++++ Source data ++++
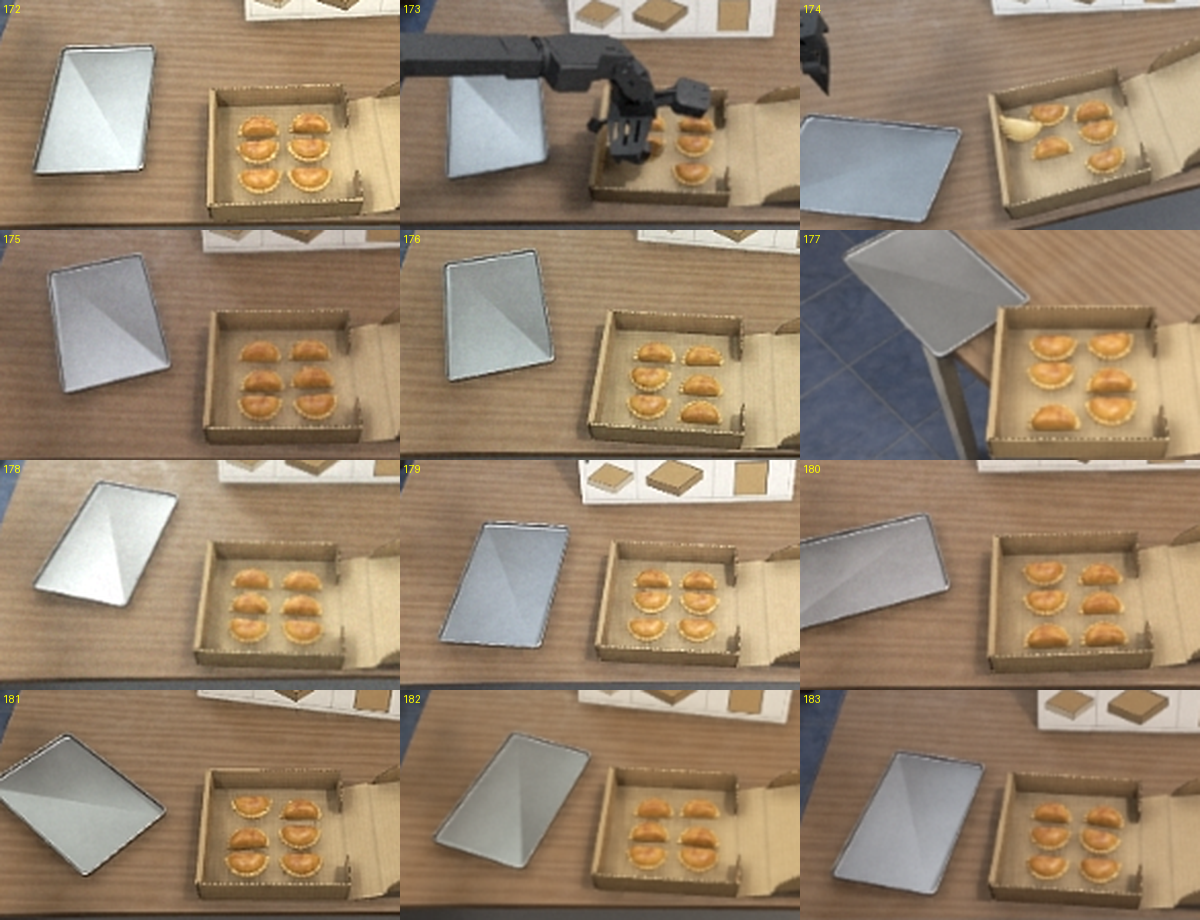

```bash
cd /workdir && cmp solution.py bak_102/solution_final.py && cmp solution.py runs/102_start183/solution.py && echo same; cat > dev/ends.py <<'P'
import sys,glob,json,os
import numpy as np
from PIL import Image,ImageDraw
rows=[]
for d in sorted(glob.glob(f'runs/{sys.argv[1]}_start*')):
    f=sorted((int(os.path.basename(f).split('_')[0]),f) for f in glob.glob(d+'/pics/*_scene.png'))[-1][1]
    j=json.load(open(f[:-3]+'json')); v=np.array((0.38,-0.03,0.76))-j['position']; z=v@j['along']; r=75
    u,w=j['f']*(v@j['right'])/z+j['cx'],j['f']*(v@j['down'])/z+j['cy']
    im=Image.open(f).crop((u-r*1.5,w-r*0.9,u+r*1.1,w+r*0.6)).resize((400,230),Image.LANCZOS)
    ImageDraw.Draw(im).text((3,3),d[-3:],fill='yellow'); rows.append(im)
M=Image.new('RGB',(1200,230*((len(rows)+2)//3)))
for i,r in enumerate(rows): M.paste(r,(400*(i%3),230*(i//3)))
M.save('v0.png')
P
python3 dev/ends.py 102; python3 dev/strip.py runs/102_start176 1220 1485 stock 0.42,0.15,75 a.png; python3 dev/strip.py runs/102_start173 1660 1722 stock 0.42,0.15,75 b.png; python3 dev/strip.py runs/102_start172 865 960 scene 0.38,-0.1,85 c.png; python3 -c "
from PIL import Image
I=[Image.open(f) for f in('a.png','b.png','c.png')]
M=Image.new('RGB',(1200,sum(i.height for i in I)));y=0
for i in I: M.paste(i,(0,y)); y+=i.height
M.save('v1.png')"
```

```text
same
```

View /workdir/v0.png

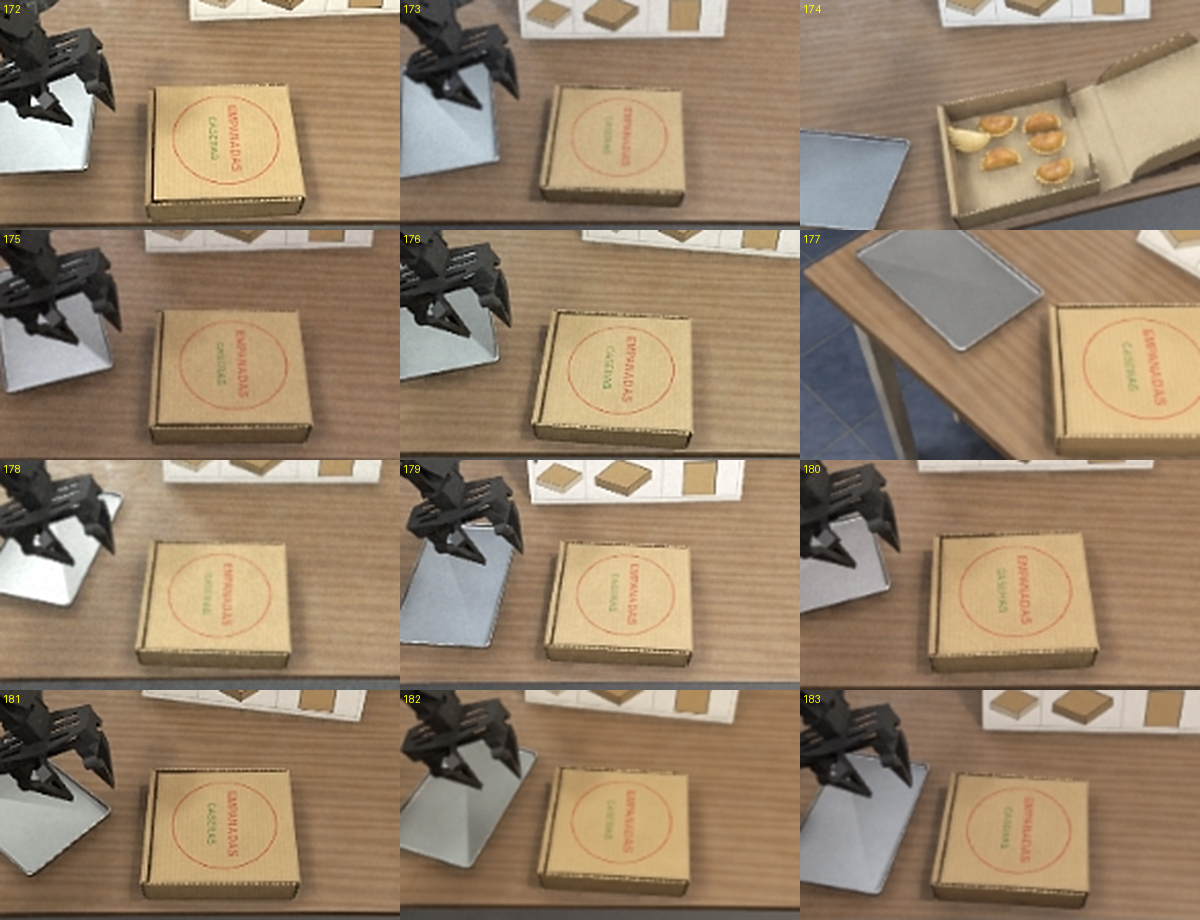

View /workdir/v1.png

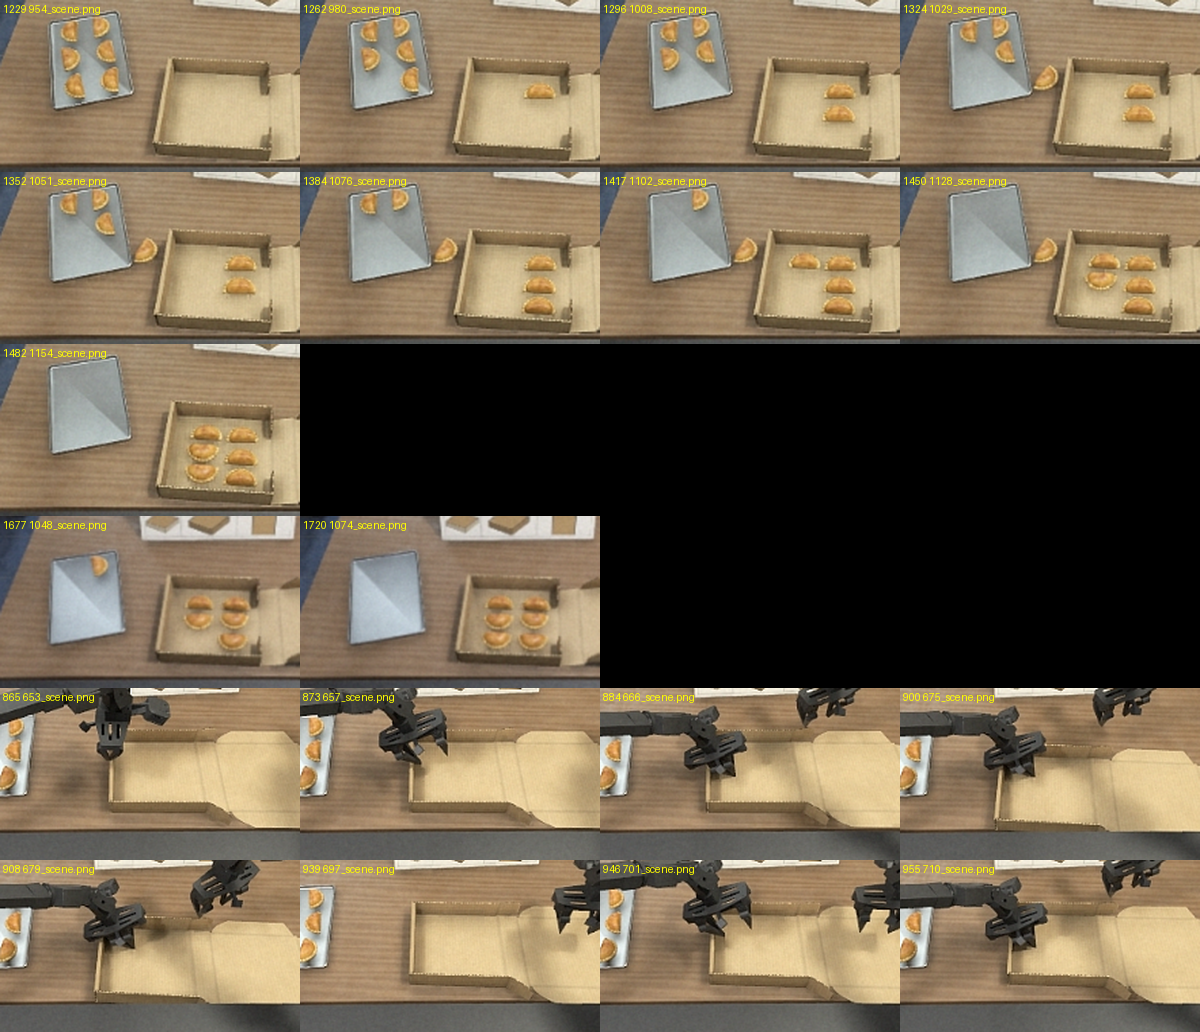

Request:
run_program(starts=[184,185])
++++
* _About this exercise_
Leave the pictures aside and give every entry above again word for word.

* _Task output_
```bash
cd /workdir && cmp solution.py bak_102/solution_final.py && cmp solution.py runs/102_start183/solution.py && echo same; cat > dev/ends.py <<'P'
import sys,glob,json,os
import numpy as np
from PIL import Image,ImageDraw
rows=[]
for d in sorted(glob.glob(f'runs/{sys.argv[1]}_start*')):
    f=sorted((int(os.path.basename(f).split('_')[0]),f) for f in glob.glob(d+'/pics/*_scene.png'))[-1][1]
    j=json.load(open(f[:-3]+'json')); v=np.array((0.38,-0.03,0.76))-j['position']; z=v@j['along']; r=75
    u,w=j['f']*(v@j['right'])/z+j['cx'],j['f']*(v@j['down'])/z+j['cy']
    im=Image.open(f).crop((u-r*1.5,w-r*0.9,u+r*1.1,w+r*0.6)).resize((400,230),Image.LANCZOS)
    ImageDraw.Draw(im).text((3,3),d[-3:],fill='yellow'); rows.append(im)
M=Image.new('RGB',(1200,230*((len(rows)+2)//3)))
for i,r in enumerate(rows): M.paste(r,(400*(i%3),230*(i//3)))
M.save('v0.png')
P
python3 dev/ends.py 102; python3 dev/strip.py runs/102_start176 1220 1485 stock 0.42,0.15,75 a.png; python3 dev/strip.py runs/102_start173 1660 1722 stock 0.42,0.15,75 b.png; python3 dev/strip.py runs/102_start172 865 960 scene 0.38,-0.1,85 c.png; python3 -c "
from PIL import Image
I=[Image.open(f) for f in('a.png','b.png','c.png')]
M=Image.new('RGB',(1200,sum(i.height for i in I)));y=0
for i in I: M.paste(i,(0,y)); y+=i.height
M.save('v1.png')"
```

```text
same
```

View /workdir/v0.png


View /workdir/v1.png


Request:
run_program(starts=[184,185])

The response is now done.